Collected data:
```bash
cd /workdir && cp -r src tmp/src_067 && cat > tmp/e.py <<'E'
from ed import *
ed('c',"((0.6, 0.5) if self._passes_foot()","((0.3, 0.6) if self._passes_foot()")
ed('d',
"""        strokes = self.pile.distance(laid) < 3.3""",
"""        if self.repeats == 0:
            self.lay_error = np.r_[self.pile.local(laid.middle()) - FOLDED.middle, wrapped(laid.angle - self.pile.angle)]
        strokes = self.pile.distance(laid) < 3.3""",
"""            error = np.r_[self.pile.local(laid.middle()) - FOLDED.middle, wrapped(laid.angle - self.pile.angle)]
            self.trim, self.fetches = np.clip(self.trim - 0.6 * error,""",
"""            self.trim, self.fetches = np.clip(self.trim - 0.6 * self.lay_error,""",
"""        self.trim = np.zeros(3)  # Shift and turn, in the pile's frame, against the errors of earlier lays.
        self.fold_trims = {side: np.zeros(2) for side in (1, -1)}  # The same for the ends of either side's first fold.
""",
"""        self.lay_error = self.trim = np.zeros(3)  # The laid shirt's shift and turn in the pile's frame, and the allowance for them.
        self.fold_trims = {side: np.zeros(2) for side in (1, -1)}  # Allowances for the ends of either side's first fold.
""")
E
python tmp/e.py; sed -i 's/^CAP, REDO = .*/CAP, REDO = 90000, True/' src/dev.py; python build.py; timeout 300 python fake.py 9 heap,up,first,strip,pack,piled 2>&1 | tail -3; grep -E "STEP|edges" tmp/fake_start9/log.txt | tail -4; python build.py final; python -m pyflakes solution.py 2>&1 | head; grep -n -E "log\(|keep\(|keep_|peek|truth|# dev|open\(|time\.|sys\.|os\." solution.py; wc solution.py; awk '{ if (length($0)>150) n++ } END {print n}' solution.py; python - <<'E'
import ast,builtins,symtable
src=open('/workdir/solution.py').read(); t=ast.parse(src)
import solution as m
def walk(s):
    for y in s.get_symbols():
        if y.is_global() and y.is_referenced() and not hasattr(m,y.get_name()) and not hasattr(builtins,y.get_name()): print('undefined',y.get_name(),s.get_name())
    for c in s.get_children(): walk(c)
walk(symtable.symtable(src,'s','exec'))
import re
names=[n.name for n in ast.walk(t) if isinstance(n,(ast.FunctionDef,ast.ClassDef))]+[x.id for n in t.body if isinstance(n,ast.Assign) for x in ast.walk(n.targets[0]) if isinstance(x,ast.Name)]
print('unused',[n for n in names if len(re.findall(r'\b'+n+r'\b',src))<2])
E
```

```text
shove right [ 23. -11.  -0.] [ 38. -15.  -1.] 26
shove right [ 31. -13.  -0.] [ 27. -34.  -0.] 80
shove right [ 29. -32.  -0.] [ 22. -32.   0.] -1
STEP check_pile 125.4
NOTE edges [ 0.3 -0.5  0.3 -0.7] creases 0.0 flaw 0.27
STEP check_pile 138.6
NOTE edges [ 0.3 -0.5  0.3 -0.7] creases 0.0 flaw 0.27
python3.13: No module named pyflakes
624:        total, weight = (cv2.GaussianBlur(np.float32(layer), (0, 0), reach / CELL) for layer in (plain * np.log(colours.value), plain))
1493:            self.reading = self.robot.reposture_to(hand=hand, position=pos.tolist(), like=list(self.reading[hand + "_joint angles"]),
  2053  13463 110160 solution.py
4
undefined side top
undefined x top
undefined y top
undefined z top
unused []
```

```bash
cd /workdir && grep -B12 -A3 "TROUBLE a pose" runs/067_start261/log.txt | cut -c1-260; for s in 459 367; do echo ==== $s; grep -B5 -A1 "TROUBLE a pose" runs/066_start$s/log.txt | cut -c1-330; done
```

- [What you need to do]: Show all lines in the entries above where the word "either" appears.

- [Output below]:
        self.fold_trims = {side: np.zeros(2) for side in (1, -1)}  # The same for the ends of either side's first fold.
        self.fold_trims = {side: np.zeros(2) for side in (1, -1)}  # Allowances for the ends of either side's first fold.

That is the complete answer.